Philippine government sources said that Gliceria Tantoco purchased the $6 million collection for Imelda Marcos and that pieces from it were found by Philippine government representatives in Imelda Marcos' Manhattan townhouse after the Marcoses fled the Philippines to Hawaii, where they now live.
Gliceria Tantoco is being held in Italy awaiting extradition, and sources said prosecutors hope to obtain her cooperation in the grand jury probe.
Prosecutors also are seeking French authorities' help in having returned to the United States more than a dozen paintings by old masters, including a Rubens and two Franz Hals, for use as evidence in the grand jury investigation, sources said.
The paintings, which had hung in the Malacanang presidential palace in Manila or the New York townhouse, were found in a Paris warehouse after authorities searched Khashoggi's Cannes apartment.
The Philippine government is seeking return of the paintings, some of which were bought in the name of the Metropolitan Museum of Manila, claiming that they are Philippine government property.
Prosecutors are also investigating the Marcoses' use of the California Overseas Bank, owned by a close Marcos associate, Roberto S. Benedicto, the sources said.
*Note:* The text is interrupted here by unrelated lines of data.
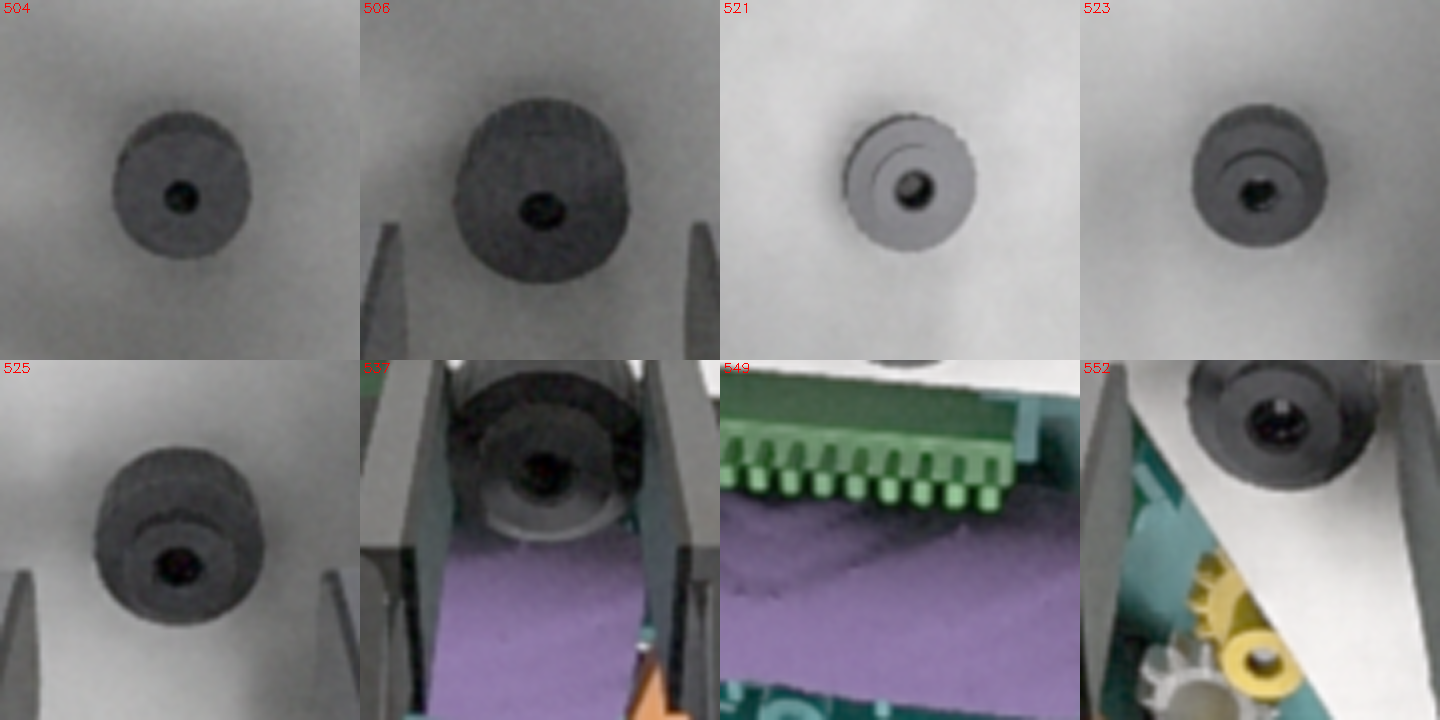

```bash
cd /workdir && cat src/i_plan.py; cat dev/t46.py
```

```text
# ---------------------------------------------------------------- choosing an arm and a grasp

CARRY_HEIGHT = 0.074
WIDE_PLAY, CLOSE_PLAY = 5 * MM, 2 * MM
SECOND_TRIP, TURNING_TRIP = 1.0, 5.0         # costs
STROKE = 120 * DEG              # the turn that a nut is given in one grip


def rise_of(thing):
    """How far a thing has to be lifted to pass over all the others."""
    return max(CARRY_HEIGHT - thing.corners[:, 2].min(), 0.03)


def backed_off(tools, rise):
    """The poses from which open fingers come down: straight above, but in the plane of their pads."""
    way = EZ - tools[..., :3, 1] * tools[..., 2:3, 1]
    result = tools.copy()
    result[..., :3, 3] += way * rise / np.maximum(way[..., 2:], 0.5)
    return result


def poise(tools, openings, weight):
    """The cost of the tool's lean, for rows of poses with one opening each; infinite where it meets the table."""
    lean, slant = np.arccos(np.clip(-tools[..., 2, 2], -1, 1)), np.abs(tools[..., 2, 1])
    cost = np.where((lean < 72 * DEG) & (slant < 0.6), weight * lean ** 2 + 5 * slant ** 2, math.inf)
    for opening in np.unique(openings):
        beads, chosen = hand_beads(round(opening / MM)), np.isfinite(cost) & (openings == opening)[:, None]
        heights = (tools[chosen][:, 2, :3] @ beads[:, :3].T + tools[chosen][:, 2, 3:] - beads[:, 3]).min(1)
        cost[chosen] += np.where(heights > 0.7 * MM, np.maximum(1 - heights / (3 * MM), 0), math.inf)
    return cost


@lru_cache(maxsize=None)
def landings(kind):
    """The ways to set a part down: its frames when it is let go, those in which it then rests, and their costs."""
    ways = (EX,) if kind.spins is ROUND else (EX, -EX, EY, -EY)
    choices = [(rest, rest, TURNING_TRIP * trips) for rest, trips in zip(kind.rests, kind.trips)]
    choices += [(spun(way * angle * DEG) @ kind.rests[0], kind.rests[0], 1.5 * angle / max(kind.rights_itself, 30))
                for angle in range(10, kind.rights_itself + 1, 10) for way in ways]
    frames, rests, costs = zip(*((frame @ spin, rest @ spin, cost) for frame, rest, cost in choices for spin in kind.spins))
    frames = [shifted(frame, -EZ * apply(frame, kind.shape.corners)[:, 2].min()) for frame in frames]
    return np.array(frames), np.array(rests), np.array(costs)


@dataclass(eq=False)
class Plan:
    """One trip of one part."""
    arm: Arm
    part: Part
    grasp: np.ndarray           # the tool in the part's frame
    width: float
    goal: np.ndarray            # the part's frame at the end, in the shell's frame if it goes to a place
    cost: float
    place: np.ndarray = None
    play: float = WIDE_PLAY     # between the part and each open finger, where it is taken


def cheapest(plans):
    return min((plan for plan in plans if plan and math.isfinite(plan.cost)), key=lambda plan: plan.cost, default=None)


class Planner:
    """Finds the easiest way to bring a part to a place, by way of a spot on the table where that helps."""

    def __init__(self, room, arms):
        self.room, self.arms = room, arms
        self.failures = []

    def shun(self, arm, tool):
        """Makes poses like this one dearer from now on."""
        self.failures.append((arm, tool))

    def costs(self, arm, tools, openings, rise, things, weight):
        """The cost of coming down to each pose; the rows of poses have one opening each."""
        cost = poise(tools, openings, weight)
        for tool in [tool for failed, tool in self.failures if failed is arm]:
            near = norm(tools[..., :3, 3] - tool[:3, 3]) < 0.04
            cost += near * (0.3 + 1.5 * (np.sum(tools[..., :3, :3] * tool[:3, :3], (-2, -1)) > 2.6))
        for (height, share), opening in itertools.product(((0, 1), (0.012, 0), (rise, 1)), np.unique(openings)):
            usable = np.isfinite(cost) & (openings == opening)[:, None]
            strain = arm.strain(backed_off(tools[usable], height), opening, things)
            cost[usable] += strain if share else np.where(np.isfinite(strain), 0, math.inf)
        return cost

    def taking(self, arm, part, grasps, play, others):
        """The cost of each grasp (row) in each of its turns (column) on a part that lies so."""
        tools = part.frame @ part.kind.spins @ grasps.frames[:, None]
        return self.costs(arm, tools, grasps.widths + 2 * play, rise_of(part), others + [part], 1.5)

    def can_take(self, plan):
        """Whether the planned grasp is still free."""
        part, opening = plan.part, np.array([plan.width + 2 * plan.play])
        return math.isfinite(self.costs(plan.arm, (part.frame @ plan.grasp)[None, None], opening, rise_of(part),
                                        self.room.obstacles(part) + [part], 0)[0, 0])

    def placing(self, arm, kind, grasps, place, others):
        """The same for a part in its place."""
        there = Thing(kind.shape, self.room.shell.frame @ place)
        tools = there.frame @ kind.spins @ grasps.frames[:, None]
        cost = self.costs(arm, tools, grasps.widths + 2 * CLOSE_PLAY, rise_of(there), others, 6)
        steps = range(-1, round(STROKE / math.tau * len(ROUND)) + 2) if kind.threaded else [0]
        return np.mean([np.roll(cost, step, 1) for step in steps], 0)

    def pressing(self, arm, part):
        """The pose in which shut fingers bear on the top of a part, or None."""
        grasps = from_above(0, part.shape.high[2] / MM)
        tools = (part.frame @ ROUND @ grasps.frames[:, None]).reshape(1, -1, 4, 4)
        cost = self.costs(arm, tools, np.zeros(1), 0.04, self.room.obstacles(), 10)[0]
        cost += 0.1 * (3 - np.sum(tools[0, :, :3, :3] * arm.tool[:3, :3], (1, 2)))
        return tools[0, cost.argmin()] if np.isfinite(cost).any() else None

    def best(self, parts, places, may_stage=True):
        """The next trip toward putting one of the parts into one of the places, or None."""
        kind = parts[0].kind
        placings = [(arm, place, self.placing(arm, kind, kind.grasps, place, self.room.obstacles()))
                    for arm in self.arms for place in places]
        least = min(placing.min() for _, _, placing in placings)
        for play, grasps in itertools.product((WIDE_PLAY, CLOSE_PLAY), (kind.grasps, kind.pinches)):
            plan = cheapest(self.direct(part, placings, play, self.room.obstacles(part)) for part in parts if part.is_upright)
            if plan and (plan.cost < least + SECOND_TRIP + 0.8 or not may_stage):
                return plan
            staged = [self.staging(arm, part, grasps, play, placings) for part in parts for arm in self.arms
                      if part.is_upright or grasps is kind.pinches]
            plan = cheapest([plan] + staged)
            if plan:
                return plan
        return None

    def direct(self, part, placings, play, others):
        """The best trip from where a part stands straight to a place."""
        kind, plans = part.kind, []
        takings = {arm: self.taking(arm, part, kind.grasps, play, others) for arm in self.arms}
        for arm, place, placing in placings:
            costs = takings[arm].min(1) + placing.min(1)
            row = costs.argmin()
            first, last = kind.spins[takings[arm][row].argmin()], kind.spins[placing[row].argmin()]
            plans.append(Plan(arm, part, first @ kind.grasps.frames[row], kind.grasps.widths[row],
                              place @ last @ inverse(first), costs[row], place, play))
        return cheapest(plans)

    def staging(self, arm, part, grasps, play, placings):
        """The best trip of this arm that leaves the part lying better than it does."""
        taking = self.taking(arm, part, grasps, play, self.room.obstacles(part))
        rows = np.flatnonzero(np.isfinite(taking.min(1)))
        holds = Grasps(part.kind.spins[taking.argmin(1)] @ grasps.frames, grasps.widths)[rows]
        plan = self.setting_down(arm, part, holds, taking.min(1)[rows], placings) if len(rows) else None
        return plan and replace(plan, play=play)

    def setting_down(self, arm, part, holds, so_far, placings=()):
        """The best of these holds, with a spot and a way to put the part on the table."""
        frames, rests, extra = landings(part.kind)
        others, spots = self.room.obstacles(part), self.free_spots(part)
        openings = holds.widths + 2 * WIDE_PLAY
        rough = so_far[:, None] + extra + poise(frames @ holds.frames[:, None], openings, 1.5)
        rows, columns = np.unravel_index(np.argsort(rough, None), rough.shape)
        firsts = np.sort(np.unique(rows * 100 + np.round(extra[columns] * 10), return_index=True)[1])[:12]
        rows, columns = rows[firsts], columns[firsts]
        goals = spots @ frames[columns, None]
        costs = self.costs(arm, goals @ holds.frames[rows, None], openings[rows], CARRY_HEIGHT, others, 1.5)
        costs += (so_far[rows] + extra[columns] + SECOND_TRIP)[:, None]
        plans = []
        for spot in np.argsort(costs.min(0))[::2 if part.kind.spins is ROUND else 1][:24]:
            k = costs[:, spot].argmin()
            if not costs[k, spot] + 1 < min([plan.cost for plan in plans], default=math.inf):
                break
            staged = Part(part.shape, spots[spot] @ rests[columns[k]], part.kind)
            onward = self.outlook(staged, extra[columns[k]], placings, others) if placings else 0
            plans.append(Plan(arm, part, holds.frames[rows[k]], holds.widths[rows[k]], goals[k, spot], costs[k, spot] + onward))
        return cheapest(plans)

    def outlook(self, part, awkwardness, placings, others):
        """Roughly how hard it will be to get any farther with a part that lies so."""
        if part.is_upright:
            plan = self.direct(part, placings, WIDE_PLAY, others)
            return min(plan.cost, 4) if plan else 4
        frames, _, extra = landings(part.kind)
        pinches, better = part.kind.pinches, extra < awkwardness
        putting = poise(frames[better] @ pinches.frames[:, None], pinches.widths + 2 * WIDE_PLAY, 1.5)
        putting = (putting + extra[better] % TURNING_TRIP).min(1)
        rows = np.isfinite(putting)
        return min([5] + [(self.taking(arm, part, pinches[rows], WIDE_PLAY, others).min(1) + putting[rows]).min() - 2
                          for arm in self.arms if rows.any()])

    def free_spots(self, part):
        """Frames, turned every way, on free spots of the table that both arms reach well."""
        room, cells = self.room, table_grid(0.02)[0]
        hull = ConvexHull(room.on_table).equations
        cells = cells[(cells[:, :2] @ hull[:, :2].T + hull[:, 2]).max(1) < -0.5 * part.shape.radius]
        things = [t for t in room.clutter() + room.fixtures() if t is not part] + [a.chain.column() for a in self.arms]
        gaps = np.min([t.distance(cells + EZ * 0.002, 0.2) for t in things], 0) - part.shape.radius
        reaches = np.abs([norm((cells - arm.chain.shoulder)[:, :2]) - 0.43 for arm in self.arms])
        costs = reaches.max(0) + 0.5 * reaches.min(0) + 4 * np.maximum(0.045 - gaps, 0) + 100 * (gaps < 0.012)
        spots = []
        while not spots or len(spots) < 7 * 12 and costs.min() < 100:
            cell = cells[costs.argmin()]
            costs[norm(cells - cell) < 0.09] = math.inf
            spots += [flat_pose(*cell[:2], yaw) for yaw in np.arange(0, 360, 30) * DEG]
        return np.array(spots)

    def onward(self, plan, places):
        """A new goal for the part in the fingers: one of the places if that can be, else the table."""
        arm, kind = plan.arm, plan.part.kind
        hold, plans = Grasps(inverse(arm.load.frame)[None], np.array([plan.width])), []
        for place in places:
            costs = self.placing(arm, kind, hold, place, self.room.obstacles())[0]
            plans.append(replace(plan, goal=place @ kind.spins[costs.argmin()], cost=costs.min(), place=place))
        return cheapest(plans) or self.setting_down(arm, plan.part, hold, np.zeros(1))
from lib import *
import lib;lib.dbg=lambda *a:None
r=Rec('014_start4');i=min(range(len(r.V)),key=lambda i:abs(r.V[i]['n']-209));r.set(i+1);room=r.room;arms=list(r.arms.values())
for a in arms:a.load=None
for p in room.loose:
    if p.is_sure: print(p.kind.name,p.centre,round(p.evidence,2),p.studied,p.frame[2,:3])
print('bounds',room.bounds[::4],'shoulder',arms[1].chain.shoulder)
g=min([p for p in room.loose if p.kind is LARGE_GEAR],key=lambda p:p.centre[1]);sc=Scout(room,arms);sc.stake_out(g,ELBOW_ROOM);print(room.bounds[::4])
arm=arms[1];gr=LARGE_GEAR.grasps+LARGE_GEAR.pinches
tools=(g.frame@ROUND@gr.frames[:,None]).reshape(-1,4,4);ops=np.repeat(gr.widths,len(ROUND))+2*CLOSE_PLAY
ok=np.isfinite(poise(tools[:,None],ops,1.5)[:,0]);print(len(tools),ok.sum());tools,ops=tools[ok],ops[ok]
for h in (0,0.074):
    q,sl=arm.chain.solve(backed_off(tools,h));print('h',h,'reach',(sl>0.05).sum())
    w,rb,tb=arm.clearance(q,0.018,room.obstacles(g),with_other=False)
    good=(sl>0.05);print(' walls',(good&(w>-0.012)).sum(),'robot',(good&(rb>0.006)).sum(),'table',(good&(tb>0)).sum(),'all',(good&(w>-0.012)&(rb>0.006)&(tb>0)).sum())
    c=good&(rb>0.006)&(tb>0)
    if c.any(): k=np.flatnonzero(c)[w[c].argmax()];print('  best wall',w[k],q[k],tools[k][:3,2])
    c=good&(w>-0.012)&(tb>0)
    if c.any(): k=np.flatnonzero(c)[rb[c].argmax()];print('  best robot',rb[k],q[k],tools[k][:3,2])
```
Benedicto's lawyer, Wayne Smith, said prosecutors had informed him that Benedicto was a target of the New York probe. "We don't think they have a case that involves the bank," Smith said.
In a civil racketeering lawsuit in California against the Marcoses, Benedicto and others, the Philippine government claims that he and the Marcoses violated federal mail- and wire-fraud laws and laws against interstate transportation of stolen property by using the bank to transfer money illegally from the Philippines to the United States.
In pretrial discovery, a bank official admitted to Philippine lawyers that accounts were established in the names of fictitious individuals to handle funds believed to belong to Marcos.
The Philippine government claims that some of the money used to purchase one of the New York properties originated in the Philippines at a bank controlled by Benedicto and was transferred from there to the California bank, then to a Swiss bank and back to New York to purchase the building.
The Marcoses' lawyer Hibey said there is "no validity to those allegations" involving the bank.